By David Tang
Judges in Hong Kong and other advanced jurisdictions decide their cases the way they decide their cases. They do not need to consult the “big brother” in private before making their decision. Nor do they need to worry about losing their rice bowl if the government is not happy about it.
Why? Because judges are appointed for life and their salaries are protected. They can only be impeached by the legislature or another independent body for misconduct.
Once judges have made their decision, the government follows suit. Take a look of the anti-mask law. For weeks, police have been ferociously enforcing the law. But once the judges in the first instance held the law unconstitutional, police had no choice but to yield. The force yielded despite the fact its officers are armed with batons and guns, whilst judges are armed only with wigs and gowns.

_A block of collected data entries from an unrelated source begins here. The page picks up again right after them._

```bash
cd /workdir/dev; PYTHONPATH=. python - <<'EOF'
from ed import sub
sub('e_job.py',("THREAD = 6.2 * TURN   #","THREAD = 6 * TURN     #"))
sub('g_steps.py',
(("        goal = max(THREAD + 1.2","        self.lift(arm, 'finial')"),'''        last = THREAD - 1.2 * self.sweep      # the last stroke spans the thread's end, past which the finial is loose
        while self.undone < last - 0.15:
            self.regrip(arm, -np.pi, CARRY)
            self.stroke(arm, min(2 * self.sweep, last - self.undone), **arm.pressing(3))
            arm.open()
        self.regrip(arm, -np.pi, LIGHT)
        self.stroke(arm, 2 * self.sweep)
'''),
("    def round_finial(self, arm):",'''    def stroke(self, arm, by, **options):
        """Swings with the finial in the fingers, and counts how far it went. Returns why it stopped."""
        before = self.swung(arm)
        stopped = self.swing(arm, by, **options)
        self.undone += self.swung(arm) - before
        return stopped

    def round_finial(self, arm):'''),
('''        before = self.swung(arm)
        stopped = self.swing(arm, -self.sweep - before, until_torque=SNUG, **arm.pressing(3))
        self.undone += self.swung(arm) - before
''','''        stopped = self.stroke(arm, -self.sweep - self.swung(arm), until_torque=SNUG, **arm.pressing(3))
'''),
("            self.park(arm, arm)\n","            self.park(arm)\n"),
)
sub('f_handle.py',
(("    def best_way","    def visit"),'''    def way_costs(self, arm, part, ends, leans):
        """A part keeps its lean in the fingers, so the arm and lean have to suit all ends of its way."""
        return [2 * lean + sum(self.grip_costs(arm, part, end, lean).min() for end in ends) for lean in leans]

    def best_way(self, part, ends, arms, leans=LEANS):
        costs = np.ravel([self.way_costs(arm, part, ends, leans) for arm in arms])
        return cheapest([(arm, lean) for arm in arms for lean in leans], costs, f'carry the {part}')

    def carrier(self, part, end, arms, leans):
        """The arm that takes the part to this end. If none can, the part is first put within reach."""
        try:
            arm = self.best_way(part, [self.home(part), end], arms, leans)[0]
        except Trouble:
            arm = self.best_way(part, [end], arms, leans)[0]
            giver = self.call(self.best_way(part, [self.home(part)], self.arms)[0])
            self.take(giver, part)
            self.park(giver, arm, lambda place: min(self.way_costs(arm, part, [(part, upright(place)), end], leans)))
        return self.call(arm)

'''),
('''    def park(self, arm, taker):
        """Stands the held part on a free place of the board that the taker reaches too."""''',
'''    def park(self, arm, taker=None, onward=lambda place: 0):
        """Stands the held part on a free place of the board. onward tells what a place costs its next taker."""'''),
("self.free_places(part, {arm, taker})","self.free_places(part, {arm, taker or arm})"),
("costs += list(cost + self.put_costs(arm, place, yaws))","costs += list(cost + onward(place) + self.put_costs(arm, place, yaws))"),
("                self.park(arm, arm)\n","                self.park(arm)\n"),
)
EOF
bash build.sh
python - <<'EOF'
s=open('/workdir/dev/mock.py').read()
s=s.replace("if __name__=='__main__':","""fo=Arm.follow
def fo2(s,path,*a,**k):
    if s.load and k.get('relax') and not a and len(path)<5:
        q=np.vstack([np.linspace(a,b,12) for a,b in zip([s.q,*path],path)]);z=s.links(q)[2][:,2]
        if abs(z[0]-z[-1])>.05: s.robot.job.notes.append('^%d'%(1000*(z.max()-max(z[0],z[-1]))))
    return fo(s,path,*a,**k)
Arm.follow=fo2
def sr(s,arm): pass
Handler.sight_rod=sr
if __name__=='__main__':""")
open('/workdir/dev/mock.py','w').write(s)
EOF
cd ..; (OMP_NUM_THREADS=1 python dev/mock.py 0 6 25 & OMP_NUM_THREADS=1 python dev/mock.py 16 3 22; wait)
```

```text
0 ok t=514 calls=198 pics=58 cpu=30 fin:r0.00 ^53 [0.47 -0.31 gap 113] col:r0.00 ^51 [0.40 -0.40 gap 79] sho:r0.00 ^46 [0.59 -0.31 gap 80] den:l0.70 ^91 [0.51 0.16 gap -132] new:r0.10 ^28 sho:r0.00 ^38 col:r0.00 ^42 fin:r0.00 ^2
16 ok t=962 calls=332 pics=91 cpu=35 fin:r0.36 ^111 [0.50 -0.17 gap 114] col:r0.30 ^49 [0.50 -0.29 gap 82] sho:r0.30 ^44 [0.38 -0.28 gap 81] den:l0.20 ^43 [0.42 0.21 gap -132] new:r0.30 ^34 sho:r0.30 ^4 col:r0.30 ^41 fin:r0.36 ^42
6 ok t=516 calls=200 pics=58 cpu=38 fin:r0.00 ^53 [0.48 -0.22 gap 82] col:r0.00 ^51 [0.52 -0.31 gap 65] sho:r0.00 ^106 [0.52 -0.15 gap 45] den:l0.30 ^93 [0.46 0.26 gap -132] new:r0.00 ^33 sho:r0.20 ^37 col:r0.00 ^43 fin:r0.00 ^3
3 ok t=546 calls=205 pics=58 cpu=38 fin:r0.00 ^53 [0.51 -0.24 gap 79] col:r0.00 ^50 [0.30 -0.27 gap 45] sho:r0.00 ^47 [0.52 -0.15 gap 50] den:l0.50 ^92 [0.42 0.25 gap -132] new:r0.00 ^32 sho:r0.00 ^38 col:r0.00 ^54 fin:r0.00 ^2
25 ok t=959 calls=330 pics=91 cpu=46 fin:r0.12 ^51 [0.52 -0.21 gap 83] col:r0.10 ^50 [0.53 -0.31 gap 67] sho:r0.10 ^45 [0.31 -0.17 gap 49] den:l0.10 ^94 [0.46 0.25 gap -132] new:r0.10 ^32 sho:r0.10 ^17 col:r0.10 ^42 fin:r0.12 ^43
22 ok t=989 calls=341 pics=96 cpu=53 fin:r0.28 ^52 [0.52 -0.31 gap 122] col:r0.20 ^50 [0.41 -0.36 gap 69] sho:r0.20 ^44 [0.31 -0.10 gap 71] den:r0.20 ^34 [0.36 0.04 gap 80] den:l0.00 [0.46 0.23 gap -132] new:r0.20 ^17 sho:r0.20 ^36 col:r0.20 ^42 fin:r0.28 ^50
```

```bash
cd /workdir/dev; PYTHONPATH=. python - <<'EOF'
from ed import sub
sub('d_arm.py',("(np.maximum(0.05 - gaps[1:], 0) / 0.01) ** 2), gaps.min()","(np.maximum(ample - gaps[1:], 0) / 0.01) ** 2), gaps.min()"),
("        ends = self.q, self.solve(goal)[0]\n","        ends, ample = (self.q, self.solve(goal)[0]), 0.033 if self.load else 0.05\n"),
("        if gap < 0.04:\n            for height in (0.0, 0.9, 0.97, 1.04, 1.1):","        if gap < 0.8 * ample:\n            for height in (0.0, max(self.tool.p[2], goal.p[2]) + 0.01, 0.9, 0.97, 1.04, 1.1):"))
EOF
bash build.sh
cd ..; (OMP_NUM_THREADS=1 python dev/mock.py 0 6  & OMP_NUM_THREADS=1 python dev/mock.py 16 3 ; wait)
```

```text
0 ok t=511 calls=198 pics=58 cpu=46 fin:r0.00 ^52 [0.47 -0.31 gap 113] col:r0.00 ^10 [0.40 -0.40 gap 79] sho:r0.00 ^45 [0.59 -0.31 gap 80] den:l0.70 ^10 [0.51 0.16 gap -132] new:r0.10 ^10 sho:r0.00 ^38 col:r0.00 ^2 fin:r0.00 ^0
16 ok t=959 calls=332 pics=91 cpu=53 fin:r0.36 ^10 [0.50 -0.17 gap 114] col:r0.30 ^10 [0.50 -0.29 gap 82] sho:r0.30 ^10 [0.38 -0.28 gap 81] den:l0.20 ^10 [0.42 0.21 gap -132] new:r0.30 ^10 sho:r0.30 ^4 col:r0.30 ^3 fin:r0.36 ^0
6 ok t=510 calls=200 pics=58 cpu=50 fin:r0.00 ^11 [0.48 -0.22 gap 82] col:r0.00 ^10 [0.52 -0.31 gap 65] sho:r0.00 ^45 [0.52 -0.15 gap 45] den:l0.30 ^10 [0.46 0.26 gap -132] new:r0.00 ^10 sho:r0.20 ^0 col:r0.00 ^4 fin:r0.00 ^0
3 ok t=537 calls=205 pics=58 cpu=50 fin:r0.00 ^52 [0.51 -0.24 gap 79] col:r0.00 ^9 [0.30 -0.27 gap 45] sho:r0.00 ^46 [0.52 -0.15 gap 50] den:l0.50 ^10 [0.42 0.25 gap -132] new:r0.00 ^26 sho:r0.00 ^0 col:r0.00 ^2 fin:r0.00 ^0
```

This is the judicial independence that Hong Kong inherited from its former coloniser the United Kingdom. But how did the UK achieve judicial independence in the first place? Was it always there? Did it come into being automatically?
No. In human history, only a tiny portion of people in a short amount of time had or currently have the luxury of judicial independence.
At around the start of the 17th century, judges in England were no different from any other officials. They could be hired or fired at his Majesty’s pleasure. No reason was necessary. Equipped with such power, monarchs could dismiss judges who happened to have made a decision that the crown considered to be “wrong.” And the monarchs did not have to do it every time. All they had to do was do it once a while and other judges, who were not ready to give up their rice bowls, would learn to be “smart” soon enough.
The most famous example is Sir Edward Coke, one of the most iconic figures in the history of common law. In around 1616, King James I wanted to have some sway in cases related to the crown. But Sir Edward, who was then the chief justice of the King’s Bench, refused. He was then fired.
But sometimes, English monarchs chose not to take any litigation risk at all. They would “consult” judges about the legality of what they wanted to do before cases even went to the court. Unwilling to be another Edward Coke, many judges would simply say yes to the monarch regardless.
How did judicial independence evolve in England? Was it a result of people’s “peaceful and rational expression of their demands”?
After the 1620s, the relationship between English monarchs and parliament became increasingly strained. Their differences in duties and nature were wide-ranging: the scope of the royal prerogative, freedom of religion and taxes, as well as judicial independence. Tensions finally reached a point where civil war broke out in the 1640s.
In 1642, during the course of the conflicts, King Charles I did orally promise not to fire judges at will. He also increased their salaries in 1645. But subsequent monarchs changed their minds. Eventually, in the wake of another series of armed conflicts in around 1688, which is now known as the Glorious Revolution, the Act of Settlement 1701 was finally passed into law.
The Act expressly stipulates: “[…] judges commissions be made quamdiu se bene gesserint [during good behaviour], and their salaries ascertained and established; but upon the address of both Houses of Parliament it may be lawful to remove them.”
And that laid the foundation for Western judicial independence. Section 2 of Article III of the United States Constitution 1789 and Article 89 of the Hong Kong Basic Law are all modelled on the above text.
Did parliamentarians fight for judicial independence within the bounds of the law of the time? Well, I am no legal expert of English laws in the 17th century, but judging from the fact that parliamentarians chopped off the head of King Charles I in 1649, it seems safe to conclude that they did not. Royalists at the time would be technically correct to call the parliamentarians “rioters.”
Don’t get me wrong. I am not suggesting that you can do whatever you want just because you think you have a noble cause. Absolutely not. But what is legally and morally wrong, my friends, can be two different things.
The motto of Georgetown Law, my mother school, reads: “Law is but a means, justice is the end.” Different people may have different visions of what “justice” is. Some may be more liberal and others more conservative. Either way, I respect their views.
But, please, do not jump to conclusions too fast or bind yourself by the letters of the law only. As history keeps telling us, the world we are living in seems a little bit more complicated than that.
David Tang is a barrister in Hong Kong.